Femoral head samples were collected from patients suffering from various bone diseases, 6 samples have been investigated. Thin bone slices (3 μm thick) were measured with high resolution synchrotron micro-X-ray fluorescence (SR micro-XRF) analysis using a beam with dimensions of 500 × 800 nm². The tidemark region was found in all analyzed samples. The Savitzky-Golay filter was used to smooth the measured imaging data and Kaplan-Meier estimation to gain reliable tidemarks medians for Pb and Zn. To our knowledge this was the first time that these methods have been applied to gain information on histological structures obtained by elemental imaging.

Results

The thickness of the Zn and Pb layer ranged from about 3 to 11 μm for Zn and 4–14.5 μm for Pb. Our Zn ratios (TM/matrix) were found to be 1.5-3-fold ratio between Zn tidemark values and in mineralized matrix and are similar in all samples.

Conclusions

The determined thickness of the layer is much smaller than found in previous measurements with the beam having 20 × 14 μm² size. The Zn ratios agree with our previous findings.

Keywords: Tidemark, Zinc, Lead, SR micro-XRF, Elemental imaging

1. Introduction

The tidemark is a narrow zone at the border of non-calcified and calcified articular cartilage and is considered an active or resting calcification front [2]. Double and multiple tidemarks can be observed indicating that new phases of mineralization have started with a new mineralization front, surrounding the old tidemark with newly mineralized cartilage matrix [3]. This banded structure of the cartilage-bone interface is known to undergo changes in osteoarthritis [[4], [5], [6]].

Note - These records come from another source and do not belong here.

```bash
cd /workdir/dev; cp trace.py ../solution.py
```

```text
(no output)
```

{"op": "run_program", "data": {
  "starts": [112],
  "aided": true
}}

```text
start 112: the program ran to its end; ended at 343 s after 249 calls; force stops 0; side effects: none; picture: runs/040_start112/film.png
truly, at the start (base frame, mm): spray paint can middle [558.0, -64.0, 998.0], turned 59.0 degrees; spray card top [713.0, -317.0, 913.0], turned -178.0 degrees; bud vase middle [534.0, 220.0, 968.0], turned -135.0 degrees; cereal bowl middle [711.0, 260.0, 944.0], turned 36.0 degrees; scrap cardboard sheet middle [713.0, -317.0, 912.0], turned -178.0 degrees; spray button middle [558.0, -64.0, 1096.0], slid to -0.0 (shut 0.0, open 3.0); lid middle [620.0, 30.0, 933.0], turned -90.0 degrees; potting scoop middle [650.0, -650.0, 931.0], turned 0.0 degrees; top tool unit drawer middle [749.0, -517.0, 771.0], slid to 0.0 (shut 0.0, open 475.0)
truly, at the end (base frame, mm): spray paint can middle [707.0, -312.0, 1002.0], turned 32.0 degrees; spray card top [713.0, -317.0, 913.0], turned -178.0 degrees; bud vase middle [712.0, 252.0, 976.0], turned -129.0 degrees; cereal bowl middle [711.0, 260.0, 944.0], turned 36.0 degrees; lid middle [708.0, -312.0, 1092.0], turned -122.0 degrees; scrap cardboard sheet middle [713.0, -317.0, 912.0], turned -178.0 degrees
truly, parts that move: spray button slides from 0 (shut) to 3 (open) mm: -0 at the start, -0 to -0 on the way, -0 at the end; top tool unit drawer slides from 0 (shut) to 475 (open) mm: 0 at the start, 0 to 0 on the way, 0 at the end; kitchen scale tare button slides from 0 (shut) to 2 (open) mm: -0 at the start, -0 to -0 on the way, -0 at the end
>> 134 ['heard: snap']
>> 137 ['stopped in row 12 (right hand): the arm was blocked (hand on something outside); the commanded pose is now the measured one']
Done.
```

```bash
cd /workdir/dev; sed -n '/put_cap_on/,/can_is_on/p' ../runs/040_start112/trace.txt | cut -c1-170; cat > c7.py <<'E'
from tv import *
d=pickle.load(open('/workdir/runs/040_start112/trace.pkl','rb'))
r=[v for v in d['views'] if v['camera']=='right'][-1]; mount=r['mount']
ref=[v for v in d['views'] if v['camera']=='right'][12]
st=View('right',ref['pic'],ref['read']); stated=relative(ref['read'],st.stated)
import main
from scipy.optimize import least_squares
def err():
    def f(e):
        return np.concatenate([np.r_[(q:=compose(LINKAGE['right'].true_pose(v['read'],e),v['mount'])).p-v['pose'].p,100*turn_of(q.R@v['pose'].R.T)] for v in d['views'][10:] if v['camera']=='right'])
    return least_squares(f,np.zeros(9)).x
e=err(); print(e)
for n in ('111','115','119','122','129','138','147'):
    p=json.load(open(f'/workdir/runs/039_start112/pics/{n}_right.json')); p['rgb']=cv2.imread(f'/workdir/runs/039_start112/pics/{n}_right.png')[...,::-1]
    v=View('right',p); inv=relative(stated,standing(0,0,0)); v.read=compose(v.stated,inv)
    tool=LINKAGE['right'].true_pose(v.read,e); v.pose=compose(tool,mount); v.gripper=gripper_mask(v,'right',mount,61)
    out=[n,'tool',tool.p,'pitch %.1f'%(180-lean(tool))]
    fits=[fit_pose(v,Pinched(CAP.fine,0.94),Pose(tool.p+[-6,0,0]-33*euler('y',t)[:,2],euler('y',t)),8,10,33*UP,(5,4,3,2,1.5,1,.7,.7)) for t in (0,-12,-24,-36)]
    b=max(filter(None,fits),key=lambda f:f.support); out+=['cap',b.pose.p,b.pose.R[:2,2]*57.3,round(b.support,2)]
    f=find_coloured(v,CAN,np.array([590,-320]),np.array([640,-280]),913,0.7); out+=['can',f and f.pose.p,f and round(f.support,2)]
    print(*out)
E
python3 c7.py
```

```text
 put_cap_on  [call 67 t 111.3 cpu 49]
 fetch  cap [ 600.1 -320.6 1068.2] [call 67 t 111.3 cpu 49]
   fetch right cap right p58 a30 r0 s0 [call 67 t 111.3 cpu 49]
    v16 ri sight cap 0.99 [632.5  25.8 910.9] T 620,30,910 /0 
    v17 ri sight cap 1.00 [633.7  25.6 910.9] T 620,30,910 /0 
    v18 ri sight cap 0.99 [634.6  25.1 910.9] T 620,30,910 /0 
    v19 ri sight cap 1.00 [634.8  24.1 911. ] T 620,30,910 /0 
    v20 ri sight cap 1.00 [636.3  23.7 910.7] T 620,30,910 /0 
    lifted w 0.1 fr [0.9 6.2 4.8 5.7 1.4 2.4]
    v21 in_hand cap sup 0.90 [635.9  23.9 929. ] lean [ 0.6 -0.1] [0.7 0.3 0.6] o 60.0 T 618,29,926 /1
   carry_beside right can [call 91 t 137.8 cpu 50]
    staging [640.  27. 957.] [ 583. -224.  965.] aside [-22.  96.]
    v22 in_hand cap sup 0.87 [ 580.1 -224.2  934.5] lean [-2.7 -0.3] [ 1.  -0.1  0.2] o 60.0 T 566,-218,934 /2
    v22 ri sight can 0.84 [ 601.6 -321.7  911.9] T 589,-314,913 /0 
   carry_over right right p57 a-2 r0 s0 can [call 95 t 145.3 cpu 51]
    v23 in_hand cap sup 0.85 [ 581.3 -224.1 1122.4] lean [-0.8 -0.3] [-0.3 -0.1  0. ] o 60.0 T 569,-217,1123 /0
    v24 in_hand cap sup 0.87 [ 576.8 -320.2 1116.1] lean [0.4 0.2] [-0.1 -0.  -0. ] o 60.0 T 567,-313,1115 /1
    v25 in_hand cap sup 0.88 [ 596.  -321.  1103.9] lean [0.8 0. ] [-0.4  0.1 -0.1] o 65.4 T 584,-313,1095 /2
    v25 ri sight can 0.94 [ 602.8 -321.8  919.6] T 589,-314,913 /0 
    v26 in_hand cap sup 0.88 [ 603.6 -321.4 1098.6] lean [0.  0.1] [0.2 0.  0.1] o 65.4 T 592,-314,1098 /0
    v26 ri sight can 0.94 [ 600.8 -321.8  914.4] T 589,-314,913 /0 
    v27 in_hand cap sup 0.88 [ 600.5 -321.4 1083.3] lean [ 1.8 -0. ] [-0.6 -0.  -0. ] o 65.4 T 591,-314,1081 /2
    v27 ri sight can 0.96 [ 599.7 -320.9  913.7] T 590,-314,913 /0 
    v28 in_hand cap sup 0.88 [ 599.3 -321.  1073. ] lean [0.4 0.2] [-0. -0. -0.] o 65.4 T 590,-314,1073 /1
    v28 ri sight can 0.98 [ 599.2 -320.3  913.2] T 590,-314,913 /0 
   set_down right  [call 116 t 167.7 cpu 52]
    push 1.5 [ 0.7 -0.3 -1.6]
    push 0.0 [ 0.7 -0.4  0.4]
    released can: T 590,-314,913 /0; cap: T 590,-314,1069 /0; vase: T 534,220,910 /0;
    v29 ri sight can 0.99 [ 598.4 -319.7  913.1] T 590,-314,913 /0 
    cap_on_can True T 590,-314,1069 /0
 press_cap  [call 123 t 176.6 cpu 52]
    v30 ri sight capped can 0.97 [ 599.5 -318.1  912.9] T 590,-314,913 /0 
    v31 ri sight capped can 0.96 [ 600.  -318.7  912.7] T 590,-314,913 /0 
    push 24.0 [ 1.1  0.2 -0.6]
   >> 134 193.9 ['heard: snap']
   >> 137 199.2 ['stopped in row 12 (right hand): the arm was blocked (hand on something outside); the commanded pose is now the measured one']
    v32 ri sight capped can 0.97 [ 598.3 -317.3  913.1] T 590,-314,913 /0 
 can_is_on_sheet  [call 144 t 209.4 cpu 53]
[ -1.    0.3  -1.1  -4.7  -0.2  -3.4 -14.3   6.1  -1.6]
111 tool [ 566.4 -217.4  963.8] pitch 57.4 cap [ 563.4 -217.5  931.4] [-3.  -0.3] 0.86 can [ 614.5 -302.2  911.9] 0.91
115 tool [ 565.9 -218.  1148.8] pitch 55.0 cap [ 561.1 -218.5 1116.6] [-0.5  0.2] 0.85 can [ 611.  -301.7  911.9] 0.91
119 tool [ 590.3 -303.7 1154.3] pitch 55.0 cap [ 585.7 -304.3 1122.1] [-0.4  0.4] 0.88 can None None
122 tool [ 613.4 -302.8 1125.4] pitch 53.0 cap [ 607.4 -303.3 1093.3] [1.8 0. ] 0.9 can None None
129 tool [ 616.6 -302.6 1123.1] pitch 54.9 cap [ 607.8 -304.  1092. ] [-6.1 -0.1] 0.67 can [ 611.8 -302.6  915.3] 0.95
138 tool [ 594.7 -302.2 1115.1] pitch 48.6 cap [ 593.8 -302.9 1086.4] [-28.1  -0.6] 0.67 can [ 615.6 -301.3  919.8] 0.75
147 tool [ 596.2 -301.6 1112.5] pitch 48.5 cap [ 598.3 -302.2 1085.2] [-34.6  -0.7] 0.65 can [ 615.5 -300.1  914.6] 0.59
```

Using synchrotron micro-X-ray fluorescence (SR micro-XRF) measurements with lower resolution (beam size about 20 μm × 14 μm) our group has previously reported that Zn and Pb accumulate in the tidemark region [3,7]. However, as the layer of Zn and Pb accumulation was suspected to be thinner than the diameters of the used X-ray beams, the true local concentrations would be underestimated.

For this reason, sub-micrometer resolution techniques were applied to gain a better insight into the accumulation of Zn and Pb in the tidemark, its structure and different element levels compared to the mineralized cartilage. The elemental distribution in thin bone samples from 5 different patients was measured.

2. Materials and methods

The study was approved by the ethics committee of the Medical University of Vienna, Austria and was done in accordance with the Helsinki Declaration.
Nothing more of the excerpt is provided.